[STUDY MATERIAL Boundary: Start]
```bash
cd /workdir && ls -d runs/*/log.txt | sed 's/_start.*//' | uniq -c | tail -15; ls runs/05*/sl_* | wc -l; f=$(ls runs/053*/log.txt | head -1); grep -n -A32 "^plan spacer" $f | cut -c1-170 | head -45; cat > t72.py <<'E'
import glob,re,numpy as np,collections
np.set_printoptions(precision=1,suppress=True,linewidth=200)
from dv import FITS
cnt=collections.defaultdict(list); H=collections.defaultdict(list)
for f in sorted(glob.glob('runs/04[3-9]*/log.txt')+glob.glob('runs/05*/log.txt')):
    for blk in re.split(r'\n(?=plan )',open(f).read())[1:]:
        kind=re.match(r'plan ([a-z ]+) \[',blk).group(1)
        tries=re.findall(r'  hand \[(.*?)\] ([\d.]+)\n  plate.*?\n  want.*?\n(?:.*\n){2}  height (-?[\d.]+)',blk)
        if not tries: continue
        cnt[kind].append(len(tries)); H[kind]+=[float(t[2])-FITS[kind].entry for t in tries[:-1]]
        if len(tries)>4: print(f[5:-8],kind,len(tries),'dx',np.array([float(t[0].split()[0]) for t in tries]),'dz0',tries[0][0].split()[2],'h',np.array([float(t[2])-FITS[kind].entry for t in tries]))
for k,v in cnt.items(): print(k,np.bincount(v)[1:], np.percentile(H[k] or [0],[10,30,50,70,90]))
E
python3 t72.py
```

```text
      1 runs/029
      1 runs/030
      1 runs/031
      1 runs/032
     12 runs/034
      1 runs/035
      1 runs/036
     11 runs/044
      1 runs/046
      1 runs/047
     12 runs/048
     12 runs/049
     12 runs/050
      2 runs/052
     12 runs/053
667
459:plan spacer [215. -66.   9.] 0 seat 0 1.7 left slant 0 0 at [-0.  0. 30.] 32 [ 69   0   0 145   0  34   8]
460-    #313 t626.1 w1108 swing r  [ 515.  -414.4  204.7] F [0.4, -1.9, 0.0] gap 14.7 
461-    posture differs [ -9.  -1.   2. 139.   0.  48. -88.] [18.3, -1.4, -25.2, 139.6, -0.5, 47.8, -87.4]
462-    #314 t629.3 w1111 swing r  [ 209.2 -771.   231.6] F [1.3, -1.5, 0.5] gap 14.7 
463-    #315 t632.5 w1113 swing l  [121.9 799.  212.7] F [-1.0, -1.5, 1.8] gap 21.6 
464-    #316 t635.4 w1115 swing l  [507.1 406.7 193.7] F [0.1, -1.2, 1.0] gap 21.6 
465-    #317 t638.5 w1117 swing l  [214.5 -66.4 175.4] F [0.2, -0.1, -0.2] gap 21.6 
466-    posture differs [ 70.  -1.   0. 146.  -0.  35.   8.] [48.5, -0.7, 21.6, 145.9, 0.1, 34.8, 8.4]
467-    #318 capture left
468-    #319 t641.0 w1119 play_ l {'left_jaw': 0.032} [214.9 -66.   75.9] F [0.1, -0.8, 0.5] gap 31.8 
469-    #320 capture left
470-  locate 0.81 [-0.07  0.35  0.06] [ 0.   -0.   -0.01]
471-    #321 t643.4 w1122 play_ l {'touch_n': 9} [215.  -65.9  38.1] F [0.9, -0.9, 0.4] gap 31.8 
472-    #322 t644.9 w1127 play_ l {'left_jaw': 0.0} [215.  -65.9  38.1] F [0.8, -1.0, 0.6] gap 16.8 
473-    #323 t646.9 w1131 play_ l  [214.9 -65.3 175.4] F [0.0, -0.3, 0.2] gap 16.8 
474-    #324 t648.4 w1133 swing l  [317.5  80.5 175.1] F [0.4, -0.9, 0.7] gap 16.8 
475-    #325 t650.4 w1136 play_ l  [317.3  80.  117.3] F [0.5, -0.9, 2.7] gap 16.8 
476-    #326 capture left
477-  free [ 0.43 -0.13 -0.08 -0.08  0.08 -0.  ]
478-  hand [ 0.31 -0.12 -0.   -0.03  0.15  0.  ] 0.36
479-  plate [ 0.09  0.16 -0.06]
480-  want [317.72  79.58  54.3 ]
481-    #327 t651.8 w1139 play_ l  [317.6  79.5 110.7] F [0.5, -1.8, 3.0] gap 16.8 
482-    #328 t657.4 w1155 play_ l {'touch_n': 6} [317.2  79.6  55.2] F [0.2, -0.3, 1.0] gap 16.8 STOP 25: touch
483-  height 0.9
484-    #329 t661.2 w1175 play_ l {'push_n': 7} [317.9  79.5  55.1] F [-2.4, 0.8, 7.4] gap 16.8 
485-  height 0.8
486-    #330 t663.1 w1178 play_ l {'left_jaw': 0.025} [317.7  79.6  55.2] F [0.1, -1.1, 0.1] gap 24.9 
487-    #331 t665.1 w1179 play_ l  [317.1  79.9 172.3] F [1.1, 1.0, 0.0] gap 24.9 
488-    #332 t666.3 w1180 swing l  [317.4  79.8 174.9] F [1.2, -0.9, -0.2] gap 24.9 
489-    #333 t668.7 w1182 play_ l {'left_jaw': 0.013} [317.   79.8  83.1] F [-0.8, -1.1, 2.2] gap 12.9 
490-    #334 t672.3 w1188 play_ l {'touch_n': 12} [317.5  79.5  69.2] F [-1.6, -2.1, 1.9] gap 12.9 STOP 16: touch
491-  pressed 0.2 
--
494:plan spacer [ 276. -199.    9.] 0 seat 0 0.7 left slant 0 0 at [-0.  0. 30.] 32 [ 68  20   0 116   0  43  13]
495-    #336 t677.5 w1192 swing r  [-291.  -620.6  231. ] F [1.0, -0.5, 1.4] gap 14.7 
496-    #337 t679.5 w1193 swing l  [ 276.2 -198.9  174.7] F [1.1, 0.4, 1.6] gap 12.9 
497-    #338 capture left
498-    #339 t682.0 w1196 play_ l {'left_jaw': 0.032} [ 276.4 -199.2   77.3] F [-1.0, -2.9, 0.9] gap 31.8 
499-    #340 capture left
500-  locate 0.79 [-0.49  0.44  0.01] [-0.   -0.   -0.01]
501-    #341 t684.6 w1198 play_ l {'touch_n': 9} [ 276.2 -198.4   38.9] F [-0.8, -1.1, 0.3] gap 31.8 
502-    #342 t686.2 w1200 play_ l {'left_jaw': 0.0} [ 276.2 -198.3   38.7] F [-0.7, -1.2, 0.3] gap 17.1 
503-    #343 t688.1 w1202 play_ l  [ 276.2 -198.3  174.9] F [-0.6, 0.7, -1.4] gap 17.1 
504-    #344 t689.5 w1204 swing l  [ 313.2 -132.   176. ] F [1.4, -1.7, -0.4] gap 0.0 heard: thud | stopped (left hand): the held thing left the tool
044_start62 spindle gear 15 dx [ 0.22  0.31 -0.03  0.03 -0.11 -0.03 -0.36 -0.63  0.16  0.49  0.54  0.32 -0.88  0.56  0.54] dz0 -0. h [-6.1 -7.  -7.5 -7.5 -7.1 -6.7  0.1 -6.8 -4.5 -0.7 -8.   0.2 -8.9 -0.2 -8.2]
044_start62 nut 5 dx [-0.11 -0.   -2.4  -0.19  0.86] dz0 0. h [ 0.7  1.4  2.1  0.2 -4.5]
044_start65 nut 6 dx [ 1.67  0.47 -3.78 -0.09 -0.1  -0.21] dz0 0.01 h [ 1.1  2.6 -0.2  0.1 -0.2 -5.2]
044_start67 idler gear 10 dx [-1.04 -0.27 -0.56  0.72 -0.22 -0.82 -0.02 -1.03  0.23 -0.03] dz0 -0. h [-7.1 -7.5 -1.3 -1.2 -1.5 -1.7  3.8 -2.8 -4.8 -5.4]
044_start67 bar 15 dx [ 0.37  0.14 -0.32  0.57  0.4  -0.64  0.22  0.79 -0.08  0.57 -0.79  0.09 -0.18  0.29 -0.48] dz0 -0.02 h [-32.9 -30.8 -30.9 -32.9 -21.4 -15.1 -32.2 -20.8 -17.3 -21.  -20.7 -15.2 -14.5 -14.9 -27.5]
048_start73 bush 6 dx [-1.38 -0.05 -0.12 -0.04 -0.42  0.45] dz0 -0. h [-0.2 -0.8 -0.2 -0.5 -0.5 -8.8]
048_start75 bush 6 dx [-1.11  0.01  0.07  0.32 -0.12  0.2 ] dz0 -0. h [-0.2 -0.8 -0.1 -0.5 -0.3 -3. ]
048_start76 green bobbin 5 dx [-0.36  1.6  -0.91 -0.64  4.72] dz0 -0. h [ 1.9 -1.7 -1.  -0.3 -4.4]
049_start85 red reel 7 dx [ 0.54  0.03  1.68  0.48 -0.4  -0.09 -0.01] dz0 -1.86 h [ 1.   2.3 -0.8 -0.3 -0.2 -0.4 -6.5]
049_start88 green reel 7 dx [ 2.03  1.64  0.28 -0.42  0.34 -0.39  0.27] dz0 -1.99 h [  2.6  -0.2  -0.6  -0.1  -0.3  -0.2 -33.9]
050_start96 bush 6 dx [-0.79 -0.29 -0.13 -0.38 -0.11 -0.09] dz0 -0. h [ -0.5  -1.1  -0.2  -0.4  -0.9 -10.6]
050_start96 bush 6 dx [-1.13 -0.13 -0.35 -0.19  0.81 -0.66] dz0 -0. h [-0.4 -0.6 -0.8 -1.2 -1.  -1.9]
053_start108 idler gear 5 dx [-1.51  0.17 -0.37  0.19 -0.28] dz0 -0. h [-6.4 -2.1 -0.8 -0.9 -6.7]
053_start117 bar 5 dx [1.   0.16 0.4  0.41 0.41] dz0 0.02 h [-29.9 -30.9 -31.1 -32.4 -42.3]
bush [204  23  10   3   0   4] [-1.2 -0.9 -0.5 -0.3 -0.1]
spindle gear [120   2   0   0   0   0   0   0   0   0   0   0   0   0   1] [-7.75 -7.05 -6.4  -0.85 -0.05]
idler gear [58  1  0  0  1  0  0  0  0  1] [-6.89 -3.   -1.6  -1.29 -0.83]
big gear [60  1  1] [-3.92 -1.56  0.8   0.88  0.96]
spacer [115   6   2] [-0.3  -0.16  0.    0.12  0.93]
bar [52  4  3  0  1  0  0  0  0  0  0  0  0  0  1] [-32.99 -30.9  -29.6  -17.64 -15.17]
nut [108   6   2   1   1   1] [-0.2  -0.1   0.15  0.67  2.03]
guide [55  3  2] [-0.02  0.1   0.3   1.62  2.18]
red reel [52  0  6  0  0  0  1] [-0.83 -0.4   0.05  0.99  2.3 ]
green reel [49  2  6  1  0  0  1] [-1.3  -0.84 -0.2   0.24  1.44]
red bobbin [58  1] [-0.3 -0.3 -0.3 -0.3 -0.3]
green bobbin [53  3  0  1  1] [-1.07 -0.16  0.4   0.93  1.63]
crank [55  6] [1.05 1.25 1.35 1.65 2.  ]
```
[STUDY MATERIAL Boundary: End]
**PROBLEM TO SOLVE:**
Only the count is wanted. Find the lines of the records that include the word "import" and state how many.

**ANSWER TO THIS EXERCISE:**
2